Looks like it's worth it. The PVSCSI works great for emulation to get up and running, but performance is terrible compared to running in vmware...
With virtio:
BS=512 ReadWriteRatio=0 IODEPTH=4 RW= write: IOPS=90.8k, BW=44.4MiB/s (46.5MB/s)(26.0GiB/600002msec); 0 zone resets
BS=512 ReadWriteRatio=100 IODEPTH=4 RW= read: IOPS=106k, BW=51.9MiB/s (54.4MB/s)(30.4GiB/600002msec)
BS=16384 ReadWriteRatio=0 IODEPTH=4 RW= write: IOPS=66.3k, BW=1037MiB/s (1087MB/s)(607GiB/600001msec); 0 zone resets
BS=16384 ReadWriteRatio=100 IODEPTH=4 RW= read: IOPS=79.8k, BW=1246MiB/s (1307MB/s)(730GiB/600001msec)
BS=65536 ReadWriteRatio=0 IODEPTH=4 RW= write: IOPS=23.5k, BW=1471MiB/s (1543MB/s)(862GiB/600004msec); 0 zone resets
BS=65536 ReadWriteRatio=100 IODEPTH=4 RW= read: IOPS=35.4k, BW=2214MiB/s (2321MB/s)(1297GiB/600002msec)
BS=512 ReadWriteRatio=0 IODEPTH=32 RW= write: IOPS=94.6k, BW=46.2MiB/s (48.4MB/s)(27.1GiB/600004msec); 0 zone resets
BS=512 ReadWriteRatio=100 IODEPTH=32 RW= read: IOPS=107k, BW=52.3MiB/s (54.8MB/s)(30.6GiB/600004msec)
BS=16384 ReadWriteRatio=0 IODEPTH=32 RW= write: IOPS=67.2k, BW=1050MiB/s (1101MB/s)(615GiB/600004msec); 0 zone resets
BS=16384 ReadWriteRatio=100 IODEPTH=32 RW= read: IOPS=80.8k, BW=1262MiB/s (1323MB/s)(739GiB/600004msec)
BS=65536 ReadWriteRatio=0 IODEPTH=32 RW= write: IOPS=23.2k, BW=1447MiB/s (1517MB/s)(848GiB/600014msec); 0 zone resets
BS=65536 ReadWriteRatio=100 IODEPTH=32 RW= read: IOPS=36.9k, BW=2304MiB/s (2415MB/s)(1350GiB/600009msec)

With vmware driver:
BS=512 ReadWriteRatio=0 IODEPTH=4 RW= write: IOPS=19.0k, BW=9493KiB/s (9721kB/s)(5563MiB/600001msec); 0 zone resets
BS=512 ReadWriteRatio=100 IODEPTH=4 RW= read: IOPS=22.4k, BW=11.0MiB/s (11.5MB/s)(6573MiB/600001msec)
BS=16384 ReadWriteRatio=0 IODEPTH=4 RW= write: IOPS=17.5k, BW=274MiB/s (287MB/s)(160GiB/600003msec); 0 zone resets
BS=16384 ReadWriteRatio=100 IODEPTH=4 RW= read: IOPS=20.8k, BW=325MiB/s (341MB/s)(190GiB/600001msec)
BS=65536 ReadWriteRatio=0 IODEPTH=4 RW= write: IOPS=15.2k, BW=951MiB/s (997MB/s)(557GiB/600002msec); 0 zone resets
BS=65536 ReadWriteRatio=100 IODEPTH=4 RW= read: IOPS=17.8k, BW=1111MiB/s (1165MB/s)(651GiB/600001msec)
BS=512 ReadWriteRatio=0 IODEPTH=32 RW= write: IOPS=18.9k, BW=9452KiB/s (9679kB/s)(5538MiB/600002msec); 0 zone resets
BS=512 ReadWriteRatio=100 IODEPTH=32 RW= read: IOPS=22.6k, BW=11.1MiB/s (11.6MB/s)(6635MiB/600002msec)
BS=16384 ReadWriteRatio=0 IODEPTH=32 RW= write: IOPS=17.6k, BW=275MiB/s (289MB/s)(161GiB/600001msec); 0 zone resets
BS=16384 ReadWriteRatio=100 IODEPTH=32 RW= read: IOPS=20.9k, BW=327MiB/s (343MB/s)(192GiB/600003msec)
BS=65536 ReadWriteRatio=0 IODEPTH=32 RW= write: IOPS=15.8k, BW=989MiB/s (1037MB/s)(579GiB/600003msec); 0 zone resets
BS=65536 ReadWriteRatio=100 IODEPTH=32 RW= read: IOPS=19.2k, BW=1203MiB/s (1262MB/s)(705GiB/600003msec)

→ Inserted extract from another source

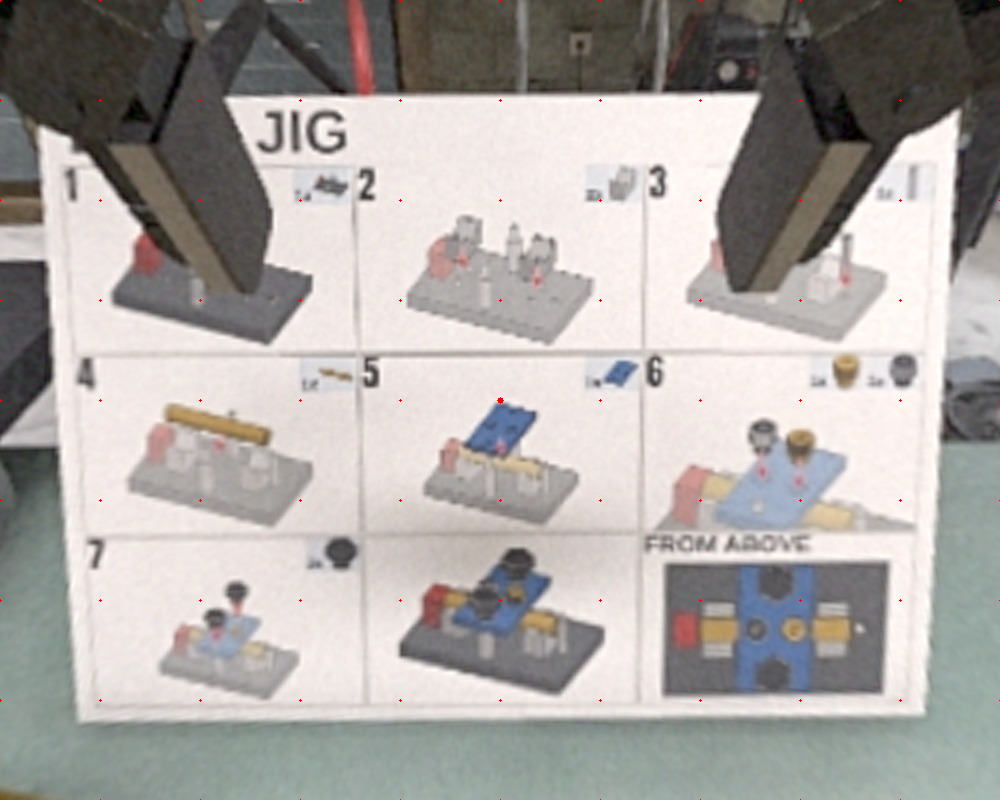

I think it's worth it if there is at least moderate level of disk activity...
The above tests were on an R730 recently obtained for home lab from ebay and a old Intel NVME pcie card running in a LVM-thin.

I didn't bother monitoring cpu utilization during test as the IOPs are poor enough that it would likely be moot in most cases... (ie: want higher IOPs even if more cpu/iop).

I do get much better performance with vmware and the driver under vmware... so it's more an emulation of that hardware than the driver.